Не решился подойти. А следующим утром, заметив, как с рассветом она выкатила тележку за забор, просто направился в Усть-Саракташ рядом с ней. Анна глянула с усмешкой:

— Зря. Ничего ценного, просто книжки ношу.

— Знаю. Надо ведь и детей учить как-то…

Анна долго смотрела на него, молчаливого, пока не споткнулась о камень на дороге, не отвела протянутую руку и не восстановила шаг. С того дня на разбор завалов они часто ходили вместе. Барклай охранял ее — в то время многие еще оставались в квартирах, особенно на окраинах, где дома пострадали меньше центра. Волок на спине томики стихов Пушкина и детективов Незнанского, эссе Зонтаг или прозу Быкова.
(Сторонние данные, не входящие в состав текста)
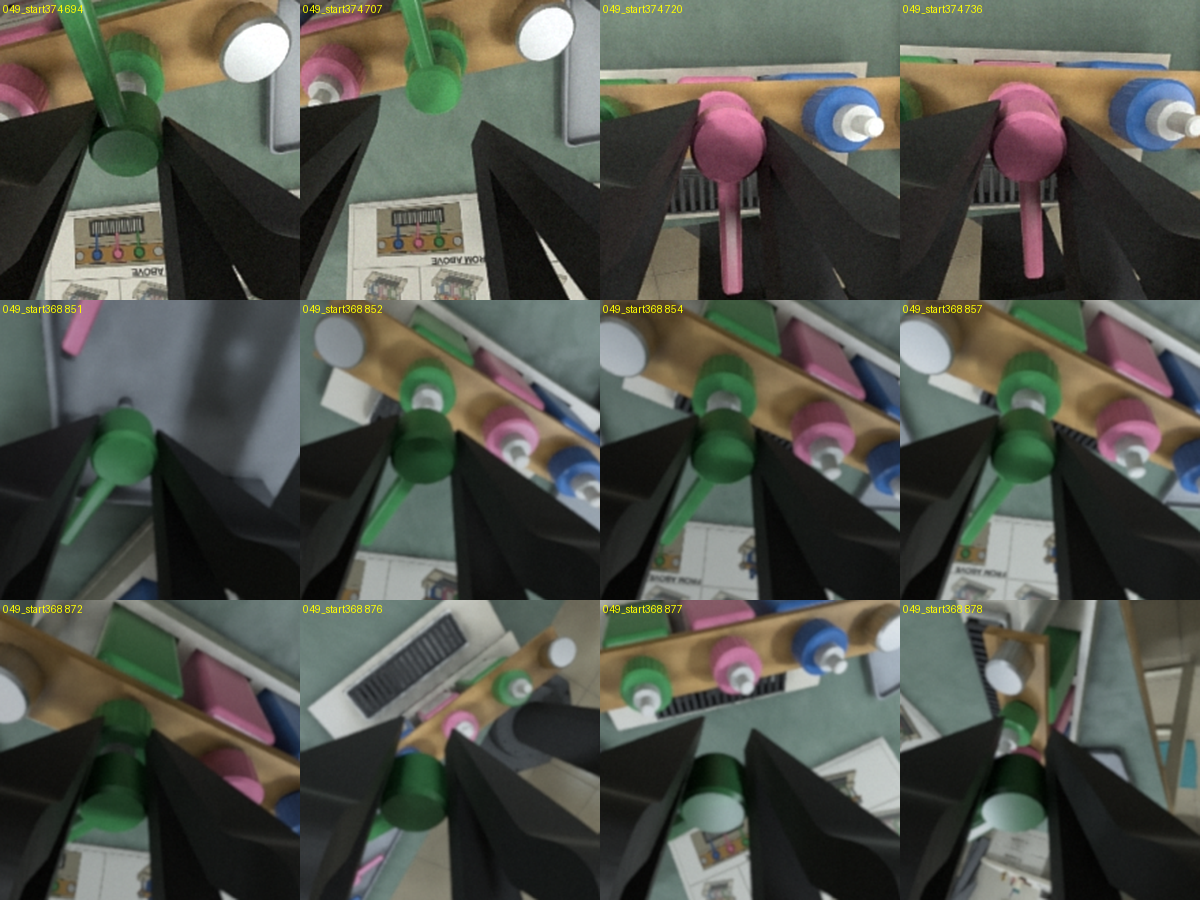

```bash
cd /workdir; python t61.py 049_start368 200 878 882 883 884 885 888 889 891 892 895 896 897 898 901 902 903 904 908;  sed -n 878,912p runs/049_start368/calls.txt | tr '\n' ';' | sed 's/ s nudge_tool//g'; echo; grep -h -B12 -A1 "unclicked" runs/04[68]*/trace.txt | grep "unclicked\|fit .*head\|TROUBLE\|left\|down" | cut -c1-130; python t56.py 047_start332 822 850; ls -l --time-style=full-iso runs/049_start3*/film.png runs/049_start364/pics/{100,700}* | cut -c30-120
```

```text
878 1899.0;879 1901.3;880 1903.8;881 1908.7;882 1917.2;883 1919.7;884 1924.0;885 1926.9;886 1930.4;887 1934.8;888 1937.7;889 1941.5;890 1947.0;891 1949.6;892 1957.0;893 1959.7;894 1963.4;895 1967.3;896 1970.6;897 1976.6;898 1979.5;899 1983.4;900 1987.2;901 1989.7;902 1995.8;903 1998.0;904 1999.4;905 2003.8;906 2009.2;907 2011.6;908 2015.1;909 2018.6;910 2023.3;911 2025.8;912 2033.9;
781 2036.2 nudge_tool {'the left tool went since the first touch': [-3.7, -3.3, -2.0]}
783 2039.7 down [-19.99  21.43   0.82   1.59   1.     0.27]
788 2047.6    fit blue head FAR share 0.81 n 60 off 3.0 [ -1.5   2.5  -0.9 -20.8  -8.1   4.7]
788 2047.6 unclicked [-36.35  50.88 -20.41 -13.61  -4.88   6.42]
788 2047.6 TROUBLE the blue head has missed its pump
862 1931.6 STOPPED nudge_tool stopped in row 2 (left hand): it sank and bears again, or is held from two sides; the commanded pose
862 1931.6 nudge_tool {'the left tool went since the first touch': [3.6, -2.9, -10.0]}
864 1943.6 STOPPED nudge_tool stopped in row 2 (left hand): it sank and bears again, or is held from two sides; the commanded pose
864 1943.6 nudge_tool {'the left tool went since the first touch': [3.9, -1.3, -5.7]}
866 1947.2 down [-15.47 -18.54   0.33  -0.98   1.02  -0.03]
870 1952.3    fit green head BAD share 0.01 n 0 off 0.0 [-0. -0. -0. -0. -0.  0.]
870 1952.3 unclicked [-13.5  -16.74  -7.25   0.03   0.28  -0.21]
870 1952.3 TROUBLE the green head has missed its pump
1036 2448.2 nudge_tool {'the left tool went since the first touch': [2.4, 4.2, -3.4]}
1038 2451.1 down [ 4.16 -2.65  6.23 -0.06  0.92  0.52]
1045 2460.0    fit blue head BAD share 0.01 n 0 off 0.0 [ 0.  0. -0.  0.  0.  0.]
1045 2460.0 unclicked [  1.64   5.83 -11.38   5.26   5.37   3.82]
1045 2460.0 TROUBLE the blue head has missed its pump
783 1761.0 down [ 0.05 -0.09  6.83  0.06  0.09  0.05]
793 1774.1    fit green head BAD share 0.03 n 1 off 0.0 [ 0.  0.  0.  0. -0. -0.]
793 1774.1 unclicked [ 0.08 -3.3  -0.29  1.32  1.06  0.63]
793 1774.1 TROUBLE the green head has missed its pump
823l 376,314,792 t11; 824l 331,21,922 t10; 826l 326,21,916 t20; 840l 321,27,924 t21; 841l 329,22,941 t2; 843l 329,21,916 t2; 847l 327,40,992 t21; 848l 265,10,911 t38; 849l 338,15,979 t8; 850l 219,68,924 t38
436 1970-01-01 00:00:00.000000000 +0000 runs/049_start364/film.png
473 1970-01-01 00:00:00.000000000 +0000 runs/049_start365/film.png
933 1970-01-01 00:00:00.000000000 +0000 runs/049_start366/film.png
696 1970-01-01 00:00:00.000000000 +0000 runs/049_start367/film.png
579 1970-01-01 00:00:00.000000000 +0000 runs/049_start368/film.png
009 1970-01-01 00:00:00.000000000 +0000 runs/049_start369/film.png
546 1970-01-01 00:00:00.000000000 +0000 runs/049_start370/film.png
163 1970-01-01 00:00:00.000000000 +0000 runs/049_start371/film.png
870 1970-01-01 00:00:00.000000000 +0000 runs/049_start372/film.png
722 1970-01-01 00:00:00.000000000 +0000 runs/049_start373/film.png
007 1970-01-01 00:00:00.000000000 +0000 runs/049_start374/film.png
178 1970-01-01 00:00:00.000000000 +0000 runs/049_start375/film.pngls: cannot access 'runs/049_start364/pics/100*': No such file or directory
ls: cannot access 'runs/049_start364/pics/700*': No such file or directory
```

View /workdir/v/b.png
О каждой книге Анна могла говорить часами, но все чаще не тревожила руины словом.

Прошли месяцы, прежде чем они с Барклаем стали общаться, как друзья.

Один из стариков, что тащил гроб на плече, выдохся — закашлялся, остановился, сипло выкрикнул и вскинул руку. Барклай сменил его. Люди пошли дальше, старик остался на тропинке. За него не волновались — грибные дети очаровывали только женщин. Истощенный старик был им ни к чему.

На полпути процессию догнал Пивич — встал за Барклаем, чисто для порядка подставил плечо под доску. Спросил:

— Че я пропустил?

— Да чего тут пропустишь, — ответил Барклай. — Несем.

И все. Вся жизнь Елены: переезд ее в чужой дом из панельки, пострадавшей от взрыва биологической бомбы; оставленные за чертой дети, которые и не знали даже, что грибное существо выпило из их матери жизнь — все осталось в этом простом и будничном «несем».

Надрывался ребенок. Скользили над зеленеющими макушками облака. Сменялись мужики, устав не от веса даже, а от осознания, что вновь несут закапывать нестарую еще, прежде полную сил женщину. 

У разрытой могилы не стали прощаться. Сгребли цветы в сторону, и Барклай, как самый несуеверный, достал ребенка из коробки, задержал в ладонях. Тот, пухлый и недовольный, с силой в руках, был одет в застиранный комбинезон — чью-то ношеную детскую вещицу. По людям прокатился ропот:

— И зачем же, как настоящего одевать…

Барклай сорвал тряпицу. Подошел к гробу, потянул за саван, и тут же мелькнула соседка, схватила за локоть. Лицо ее, распухшее от рыданий и злобы, расползлось во все стороны.

— Не к телу! В ноги это положи, в тряпки.

— Орать будет. Ты гроб заколотишь, из которого голос человечий кричит?..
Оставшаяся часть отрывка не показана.